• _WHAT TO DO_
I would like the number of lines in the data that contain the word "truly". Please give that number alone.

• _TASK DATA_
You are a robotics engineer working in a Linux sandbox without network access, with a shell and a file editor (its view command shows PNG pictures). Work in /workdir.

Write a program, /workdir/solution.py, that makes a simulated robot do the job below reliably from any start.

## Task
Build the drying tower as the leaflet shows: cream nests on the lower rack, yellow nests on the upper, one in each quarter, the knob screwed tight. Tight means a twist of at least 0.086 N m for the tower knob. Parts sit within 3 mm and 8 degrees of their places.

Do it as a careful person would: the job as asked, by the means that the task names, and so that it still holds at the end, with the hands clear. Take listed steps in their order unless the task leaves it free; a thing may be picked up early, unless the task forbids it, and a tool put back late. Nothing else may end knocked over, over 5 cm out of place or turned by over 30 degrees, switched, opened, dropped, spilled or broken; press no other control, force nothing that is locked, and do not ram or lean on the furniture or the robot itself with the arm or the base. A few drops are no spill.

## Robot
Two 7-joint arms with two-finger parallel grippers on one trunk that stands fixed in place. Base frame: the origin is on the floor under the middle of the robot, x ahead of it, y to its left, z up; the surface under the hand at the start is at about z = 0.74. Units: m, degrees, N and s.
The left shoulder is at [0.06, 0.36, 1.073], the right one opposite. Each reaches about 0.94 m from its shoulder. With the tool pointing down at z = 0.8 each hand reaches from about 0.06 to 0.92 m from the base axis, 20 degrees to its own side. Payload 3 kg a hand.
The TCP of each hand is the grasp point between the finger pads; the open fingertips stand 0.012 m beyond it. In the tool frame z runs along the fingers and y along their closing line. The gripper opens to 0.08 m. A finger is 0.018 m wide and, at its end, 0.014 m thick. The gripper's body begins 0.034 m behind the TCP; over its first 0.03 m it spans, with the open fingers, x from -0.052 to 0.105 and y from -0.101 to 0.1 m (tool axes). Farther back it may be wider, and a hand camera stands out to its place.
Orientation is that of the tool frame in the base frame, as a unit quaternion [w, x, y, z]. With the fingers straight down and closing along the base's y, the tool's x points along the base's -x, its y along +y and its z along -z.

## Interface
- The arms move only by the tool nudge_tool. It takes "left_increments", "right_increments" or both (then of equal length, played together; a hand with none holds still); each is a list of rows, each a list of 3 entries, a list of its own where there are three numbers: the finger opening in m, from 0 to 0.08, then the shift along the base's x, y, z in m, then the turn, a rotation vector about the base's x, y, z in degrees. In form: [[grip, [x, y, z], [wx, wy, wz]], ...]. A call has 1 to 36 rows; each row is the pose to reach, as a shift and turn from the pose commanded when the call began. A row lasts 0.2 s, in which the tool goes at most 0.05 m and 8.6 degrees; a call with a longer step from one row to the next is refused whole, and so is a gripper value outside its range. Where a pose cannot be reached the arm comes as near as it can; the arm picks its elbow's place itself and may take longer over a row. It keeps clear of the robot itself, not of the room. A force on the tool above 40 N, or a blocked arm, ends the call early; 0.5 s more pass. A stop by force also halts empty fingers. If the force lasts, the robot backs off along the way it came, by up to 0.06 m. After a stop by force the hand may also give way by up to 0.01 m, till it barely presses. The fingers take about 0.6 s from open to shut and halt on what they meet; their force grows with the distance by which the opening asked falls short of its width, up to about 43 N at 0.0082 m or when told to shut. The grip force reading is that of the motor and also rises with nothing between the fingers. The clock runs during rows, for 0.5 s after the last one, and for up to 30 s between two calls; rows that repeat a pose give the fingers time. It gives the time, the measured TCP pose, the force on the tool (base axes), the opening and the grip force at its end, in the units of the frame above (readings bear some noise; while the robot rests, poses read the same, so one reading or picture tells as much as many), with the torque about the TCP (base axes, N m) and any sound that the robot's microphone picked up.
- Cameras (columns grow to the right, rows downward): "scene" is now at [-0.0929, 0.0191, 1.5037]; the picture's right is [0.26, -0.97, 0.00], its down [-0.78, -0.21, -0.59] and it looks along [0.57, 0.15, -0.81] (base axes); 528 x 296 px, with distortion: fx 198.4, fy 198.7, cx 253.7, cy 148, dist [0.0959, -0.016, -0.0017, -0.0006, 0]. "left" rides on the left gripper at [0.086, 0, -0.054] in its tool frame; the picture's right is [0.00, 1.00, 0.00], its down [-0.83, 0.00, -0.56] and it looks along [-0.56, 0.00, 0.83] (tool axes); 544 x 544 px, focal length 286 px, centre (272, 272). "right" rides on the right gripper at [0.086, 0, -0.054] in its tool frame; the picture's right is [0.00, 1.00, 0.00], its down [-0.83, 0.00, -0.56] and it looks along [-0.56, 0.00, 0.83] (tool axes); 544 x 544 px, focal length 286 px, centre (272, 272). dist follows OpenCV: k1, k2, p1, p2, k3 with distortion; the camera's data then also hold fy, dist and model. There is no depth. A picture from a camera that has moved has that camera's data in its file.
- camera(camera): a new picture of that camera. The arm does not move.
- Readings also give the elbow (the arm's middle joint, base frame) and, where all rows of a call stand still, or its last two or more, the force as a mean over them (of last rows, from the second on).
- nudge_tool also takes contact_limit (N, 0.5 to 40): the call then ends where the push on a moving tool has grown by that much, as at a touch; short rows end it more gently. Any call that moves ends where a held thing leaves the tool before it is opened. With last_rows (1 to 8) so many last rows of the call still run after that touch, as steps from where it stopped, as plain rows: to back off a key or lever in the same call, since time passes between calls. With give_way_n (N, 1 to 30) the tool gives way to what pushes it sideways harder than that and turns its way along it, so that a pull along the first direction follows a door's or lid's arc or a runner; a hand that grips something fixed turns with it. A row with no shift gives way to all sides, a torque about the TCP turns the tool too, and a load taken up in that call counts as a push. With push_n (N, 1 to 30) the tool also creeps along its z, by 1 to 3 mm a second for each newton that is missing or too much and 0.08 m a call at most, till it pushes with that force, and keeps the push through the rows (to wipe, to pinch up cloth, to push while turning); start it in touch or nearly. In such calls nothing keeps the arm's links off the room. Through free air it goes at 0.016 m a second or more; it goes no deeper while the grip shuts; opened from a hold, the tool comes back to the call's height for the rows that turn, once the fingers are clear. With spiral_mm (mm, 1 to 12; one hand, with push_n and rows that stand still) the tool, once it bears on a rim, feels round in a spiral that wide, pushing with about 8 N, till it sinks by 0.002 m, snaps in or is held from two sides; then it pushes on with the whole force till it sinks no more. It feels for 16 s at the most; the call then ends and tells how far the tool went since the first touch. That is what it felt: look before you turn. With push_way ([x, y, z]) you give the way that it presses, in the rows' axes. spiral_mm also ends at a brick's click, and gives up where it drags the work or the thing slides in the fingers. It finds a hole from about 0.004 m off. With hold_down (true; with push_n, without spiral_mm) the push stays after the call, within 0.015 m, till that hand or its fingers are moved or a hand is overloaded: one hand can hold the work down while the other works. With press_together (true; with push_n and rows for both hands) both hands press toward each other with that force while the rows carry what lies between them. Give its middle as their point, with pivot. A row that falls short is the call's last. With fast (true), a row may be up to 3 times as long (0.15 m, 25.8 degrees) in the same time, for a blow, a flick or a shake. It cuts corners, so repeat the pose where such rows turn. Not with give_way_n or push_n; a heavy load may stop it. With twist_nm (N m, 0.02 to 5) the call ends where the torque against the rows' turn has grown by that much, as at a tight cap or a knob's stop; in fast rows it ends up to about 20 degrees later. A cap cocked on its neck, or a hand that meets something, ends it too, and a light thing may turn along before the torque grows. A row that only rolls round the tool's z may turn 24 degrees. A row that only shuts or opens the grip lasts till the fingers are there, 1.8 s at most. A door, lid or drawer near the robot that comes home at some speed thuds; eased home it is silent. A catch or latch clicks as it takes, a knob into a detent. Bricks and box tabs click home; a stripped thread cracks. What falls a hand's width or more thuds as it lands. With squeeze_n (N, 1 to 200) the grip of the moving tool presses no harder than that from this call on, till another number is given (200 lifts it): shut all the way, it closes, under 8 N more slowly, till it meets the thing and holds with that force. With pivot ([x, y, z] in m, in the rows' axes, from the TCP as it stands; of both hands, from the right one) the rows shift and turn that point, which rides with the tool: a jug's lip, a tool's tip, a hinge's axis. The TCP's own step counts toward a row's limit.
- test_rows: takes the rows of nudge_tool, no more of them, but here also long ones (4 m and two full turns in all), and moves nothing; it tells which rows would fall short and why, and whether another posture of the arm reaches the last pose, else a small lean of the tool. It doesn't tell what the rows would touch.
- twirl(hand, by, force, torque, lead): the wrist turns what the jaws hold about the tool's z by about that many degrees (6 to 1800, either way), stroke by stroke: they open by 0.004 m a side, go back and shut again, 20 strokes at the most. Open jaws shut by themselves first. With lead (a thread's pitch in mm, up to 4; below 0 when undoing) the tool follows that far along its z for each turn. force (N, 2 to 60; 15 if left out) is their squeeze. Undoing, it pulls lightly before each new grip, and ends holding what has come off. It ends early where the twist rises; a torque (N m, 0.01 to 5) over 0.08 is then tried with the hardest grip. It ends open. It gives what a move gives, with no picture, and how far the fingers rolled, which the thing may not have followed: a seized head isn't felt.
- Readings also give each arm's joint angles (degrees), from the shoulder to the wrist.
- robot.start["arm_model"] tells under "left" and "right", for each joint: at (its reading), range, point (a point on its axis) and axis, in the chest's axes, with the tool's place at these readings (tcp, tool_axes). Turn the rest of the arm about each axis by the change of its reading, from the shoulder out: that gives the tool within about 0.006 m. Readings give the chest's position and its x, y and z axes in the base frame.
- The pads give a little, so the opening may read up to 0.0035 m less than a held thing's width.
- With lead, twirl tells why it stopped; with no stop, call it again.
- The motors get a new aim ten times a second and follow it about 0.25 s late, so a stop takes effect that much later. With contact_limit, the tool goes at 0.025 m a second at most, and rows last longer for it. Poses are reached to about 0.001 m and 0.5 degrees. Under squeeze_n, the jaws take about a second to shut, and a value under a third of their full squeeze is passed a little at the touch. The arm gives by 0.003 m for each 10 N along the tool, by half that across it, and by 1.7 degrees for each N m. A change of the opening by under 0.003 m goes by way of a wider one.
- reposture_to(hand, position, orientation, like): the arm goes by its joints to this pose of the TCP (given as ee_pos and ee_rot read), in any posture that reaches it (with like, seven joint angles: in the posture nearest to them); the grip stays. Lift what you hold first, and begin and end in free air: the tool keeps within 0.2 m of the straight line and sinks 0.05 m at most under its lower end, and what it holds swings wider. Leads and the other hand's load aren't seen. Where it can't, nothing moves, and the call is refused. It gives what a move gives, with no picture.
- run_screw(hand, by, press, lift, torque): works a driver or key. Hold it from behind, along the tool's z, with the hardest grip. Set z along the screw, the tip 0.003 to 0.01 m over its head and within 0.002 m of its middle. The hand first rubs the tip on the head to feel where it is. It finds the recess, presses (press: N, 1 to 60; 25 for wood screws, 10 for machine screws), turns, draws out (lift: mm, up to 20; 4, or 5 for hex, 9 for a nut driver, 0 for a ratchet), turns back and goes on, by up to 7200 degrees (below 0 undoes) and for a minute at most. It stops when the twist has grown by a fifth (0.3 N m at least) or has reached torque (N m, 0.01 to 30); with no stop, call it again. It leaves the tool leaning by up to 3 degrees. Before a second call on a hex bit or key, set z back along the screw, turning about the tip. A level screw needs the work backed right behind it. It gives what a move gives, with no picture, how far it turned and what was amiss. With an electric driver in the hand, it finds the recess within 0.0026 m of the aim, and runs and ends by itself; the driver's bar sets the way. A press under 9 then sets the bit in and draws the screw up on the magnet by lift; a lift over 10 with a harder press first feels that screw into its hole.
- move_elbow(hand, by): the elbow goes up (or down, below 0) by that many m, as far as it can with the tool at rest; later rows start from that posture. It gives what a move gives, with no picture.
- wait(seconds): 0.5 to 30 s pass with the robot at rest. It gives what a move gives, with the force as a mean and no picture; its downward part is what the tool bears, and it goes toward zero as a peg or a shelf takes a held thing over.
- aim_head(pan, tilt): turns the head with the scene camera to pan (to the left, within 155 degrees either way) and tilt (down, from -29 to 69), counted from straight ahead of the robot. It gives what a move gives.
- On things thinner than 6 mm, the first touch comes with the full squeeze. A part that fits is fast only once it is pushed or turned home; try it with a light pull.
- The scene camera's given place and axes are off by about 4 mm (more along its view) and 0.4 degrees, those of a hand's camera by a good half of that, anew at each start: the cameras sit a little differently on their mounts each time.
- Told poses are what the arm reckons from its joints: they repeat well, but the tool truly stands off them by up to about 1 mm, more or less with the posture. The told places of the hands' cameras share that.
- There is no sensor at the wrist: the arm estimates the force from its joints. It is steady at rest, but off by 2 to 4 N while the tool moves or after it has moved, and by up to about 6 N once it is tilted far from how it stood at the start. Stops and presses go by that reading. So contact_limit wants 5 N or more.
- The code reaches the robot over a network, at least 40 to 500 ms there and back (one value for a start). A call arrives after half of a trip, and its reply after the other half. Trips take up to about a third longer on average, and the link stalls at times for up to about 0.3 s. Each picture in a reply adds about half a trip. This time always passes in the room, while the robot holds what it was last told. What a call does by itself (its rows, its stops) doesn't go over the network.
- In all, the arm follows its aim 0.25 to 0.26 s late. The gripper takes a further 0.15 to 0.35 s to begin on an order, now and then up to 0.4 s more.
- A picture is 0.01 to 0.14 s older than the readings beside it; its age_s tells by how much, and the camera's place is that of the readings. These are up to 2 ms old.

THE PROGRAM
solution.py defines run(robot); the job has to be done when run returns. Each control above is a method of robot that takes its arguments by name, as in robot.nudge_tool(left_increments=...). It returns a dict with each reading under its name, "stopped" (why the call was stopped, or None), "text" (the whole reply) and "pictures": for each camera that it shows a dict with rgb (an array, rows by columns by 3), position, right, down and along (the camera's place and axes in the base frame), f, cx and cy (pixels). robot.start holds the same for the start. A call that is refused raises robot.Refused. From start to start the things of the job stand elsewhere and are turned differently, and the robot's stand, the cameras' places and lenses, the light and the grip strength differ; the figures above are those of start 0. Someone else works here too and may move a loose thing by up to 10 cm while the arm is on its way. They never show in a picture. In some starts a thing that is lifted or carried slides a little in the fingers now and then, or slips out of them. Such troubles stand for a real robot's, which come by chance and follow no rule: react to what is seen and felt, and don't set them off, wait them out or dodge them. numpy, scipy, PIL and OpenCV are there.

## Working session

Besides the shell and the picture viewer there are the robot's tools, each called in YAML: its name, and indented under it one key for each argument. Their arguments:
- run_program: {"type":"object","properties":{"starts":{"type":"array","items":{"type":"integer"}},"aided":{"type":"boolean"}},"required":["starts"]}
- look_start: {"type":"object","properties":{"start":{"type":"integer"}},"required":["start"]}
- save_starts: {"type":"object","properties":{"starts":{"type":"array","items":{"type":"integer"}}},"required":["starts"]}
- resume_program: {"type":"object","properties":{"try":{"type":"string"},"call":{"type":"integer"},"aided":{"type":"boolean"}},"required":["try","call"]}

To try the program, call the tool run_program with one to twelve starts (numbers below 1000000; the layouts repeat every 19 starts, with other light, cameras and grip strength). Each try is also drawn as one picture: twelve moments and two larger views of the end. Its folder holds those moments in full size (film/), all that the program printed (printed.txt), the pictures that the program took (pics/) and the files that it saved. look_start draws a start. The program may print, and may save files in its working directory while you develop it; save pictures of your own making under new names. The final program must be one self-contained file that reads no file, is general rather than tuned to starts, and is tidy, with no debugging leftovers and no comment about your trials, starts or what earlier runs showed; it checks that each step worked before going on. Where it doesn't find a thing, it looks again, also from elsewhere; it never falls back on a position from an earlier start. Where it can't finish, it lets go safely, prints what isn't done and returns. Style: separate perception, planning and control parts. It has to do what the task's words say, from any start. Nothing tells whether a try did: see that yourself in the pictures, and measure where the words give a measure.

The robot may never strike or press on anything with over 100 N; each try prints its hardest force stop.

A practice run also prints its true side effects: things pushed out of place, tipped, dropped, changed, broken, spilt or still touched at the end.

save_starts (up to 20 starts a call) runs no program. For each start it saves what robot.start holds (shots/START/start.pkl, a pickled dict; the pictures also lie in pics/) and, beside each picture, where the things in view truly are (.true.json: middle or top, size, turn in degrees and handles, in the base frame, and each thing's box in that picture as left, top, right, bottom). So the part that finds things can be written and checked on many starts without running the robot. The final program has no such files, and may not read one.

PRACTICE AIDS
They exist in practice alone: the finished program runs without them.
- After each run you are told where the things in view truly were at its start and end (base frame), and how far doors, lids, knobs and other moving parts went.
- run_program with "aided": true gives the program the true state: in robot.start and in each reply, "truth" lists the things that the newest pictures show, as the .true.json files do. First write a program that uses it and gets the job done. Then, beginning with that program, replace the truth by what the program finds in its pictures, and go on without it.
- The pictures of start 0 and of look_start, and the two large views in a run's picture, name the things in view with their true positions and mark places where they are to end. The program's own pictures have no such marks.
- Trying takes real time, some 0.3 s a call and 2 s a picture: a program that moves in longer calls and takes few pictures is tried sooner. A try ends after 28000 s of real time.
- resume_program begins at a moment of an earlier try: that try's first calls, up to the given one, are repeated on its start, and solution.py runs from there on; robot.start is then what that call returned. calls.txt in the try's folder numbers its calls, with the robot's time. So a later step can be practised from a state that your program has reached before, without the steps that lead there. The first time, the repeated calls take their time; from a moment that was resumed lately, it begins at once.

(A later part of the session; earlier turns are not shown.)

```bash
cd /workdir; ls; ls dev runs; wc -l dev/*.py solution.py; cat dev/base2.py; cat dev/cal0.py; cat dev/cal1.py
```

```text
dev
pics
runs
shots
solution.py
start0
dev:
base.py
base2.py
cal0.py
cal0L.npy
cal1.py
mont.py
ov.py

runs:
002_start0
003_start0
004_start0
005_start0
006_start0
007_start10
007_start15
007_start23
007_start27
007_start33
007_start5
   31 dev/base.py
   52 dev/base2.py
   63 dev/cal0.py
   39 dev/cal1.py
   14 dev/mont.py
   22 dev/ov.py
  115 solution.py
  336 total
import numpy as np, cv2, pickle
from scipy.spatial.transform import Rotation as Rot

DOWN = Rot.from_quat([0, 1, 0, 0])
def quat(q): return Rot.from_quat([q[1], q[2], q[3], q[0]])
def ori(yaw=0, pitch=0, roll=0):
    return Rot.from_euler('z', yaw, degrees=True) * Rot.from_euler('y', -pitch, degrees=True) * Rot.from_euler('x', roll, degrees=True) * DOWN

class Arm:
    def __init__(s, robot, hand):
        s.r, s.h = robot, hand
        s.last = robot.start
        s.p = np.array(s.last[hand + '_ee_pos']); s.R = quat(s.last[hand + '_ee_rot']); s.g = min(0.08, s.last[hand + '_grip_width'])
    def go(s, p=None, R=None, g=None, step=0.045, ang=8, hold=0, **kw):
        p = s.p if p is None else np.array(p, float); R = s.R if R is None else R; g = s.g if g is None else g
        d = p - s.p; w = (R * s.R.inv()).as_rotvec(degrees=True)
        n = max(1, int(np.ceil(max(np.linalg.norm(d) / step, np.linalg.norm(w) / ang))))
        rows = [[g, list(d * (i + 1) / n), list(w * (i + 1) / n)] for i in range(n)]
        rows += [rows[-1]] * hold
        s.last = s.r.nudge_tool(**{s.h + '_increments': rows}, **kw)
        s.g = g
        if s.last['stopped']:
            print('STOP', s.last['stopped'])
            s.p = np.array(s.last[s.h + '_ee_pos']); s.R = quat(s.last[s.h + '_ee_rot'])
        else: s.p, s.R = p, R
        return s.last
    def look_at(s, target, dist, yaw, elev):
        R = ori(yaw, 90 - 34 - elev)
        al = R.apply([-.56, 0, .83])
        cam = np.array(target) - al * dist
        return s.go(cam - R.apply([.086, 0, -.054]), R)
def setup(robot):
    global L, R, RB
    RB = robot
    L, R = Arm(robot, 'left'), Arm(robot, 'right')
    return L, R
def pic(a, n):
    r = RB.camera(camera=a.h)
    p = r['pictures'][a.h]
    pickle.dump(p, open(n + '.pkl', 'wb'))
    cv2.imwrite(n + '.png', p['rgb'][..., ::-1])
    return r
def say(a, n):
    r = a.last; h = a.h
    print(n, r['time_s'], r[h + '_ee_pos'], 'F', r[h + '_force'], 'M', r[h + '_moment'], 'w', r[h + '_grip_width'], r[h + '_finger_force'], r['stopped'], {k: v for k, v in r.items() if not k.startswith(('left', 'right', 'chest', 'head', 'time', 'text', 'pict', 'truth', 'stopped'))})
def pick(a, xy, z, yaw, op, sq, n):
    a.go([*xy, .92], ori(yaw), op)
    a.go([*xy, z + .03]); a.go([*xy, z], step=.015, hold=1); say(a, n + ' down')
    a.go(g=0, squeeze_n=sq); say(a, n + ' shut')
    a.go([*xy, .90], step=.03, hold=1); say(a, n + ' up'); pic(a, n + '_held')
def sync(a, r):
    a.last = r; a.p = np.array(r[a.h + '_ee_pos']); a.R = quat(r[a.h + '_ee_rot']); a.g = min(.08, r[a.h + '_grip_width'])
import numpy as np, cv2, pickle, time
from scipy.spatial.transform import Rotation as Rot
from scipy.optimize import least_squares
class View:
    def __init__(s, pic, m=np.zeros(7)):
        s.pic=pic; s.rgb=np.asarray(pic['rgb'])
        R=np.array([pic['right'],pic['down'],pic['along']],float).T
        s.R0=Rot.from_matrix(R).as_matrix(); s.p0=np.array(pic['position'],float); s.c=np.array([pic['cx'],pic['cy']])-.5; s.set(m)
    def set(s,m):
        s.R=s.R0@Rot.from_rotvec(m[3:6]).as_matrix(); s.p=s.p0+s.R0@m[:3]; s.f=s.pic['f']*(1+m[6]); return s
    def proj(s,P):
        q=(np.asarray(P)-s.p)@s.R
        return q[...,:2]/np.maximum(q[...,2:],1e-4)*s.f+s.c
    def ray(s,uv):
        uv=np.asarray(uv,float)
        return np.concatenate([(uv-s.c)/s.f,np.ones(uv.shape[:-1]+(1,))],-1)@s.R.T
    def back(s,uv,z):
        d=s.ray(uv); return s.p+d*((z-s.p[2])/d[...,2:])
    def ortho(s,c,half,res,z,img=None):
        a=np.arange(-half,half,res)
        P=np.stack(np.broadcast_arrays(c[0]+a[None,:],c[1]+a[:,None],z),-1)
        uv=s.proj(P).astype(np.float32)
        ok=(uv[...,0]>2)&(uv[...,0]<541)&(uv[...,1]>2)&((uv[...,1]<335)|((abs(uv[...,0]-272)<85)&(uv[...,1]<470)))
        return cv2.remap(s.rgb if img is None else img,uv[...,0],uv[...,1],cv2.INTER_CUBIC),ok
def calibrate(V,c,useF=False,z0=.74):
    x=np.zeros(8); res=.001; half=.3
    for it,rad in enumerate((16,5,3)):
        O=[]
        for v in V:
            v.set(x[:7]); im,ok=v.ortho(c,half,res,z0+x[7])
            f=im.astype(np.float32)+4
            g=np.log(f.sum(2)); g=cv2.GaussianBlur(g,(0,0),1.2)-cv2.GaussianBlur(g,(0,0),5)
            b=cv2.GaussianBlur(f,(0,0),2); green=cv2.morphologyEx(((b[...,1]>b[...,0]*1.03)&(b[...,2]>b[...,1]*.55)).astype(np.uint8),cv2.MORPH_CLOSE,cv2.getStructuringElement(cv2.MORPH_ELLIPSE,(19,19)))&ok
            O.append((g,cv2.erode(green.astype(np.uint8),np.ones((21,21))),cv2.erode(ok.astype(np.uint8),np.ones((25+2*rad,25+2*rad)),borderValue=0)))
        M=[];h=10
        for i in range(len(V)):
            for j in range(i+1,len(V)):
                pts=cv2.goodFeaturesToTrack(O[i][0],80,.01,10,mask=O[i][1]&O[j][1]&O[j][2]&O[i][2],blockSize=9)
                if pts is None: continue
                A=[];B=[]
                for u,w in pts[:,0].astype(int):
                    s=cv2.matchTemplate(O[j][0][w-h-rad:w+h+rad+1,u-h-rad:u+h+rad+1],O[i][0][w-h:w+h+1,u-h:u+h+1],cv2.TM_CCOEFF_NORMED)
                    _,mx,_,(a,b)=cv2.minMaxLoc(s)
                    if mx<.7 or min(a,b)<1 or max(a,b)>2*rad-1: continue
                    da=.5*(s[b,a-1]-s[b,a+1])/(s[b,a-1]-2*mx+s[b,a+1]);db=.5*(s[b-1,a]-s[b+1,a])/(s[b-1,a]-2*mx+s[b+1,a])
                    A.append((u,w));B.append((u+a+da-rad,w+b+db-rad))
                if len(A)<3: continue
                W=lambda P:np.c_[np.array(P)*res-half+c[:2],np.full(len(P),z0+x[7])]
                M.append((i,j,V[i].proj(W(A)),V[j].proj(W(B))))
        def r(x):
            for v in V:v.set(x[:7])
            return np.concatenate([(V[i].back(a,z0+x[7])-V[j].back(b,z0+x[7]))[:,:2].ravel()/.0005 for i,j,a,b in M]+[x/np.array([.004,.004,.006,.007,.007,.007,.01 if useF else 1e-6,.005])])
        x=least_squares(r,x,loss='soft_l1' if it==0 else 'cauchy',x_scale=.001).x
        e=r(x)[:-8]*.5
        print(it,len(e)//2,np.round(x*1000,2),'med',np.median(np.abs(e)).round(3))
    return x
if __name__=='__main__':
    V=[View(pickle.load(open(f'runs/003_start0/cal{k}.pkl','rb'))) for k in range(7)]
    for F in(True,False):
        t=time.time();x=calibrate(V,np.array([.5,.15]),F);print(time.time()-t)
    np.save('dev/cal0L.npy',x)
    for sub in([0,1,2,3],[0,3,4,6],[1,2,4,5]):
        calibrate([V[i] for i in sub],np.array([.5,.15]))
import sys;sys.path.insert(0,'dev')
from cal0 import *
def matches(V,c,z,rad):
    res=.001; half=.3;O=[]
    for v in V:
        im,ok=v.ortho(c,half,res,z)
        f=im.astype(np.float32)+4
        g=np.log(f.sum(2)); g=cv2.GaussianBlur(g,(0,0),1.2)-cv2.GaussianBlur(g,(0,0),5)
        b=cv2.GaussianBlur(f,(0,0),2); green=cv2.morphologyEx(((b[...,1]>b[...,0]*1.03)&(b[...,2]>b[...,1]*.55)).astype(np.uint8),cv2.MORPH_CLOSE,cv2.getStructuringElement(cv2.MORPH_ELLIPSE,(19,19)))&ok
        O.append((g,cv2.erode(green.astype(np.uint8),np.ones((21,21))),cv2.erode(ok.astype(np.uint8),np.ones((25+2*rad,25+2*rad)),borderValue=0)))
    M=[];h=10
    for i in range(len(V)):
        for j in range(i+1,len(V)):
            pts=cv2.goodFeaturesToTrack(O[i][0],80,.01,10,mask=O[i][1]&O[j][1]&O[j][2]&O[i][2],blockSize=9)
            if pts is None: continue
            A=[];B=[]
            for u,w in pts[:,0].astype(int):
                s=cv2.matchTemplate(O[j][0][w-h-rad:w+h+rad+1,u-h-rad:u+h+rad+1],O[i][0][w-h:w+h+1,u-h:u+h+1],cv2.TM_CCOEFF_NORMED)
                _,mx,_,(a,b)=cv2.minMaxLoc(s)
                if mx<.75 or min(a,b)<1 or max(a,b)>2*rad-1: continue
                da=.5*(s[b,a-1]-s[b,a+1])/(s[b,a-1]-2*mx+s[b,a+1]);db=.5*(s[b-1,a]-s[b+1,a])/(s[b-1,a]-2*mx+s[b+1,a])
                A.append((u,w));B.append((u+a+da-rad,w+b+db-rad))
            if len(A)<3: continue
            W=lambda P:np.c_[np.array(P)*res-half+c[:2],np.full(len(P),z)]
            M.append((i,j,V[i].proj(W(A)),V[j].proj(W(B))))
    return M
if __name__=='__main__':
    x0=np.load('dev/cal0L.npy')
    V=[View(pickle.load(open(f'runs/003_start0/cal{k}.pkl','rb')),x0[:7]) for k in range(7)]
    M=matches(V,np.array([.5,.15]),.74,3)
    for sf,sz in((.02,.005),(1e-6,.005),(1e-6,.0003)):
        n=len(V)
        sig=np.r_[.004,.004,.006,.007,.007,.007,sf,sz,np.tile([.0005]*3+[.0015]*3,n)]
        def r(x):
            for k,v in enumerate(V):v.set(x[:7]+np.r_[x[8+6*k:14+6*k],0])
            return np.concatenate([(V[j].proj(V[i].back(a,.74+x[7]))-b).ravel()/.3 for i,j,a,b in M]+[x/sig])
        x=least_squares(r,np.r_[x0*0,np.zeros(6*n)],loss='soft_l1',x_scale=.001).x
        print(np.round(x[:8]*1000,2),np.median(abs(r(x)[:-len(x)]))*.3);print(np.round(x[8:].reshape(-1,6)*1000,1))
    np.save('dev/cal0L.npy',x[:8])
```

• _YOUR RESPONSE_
3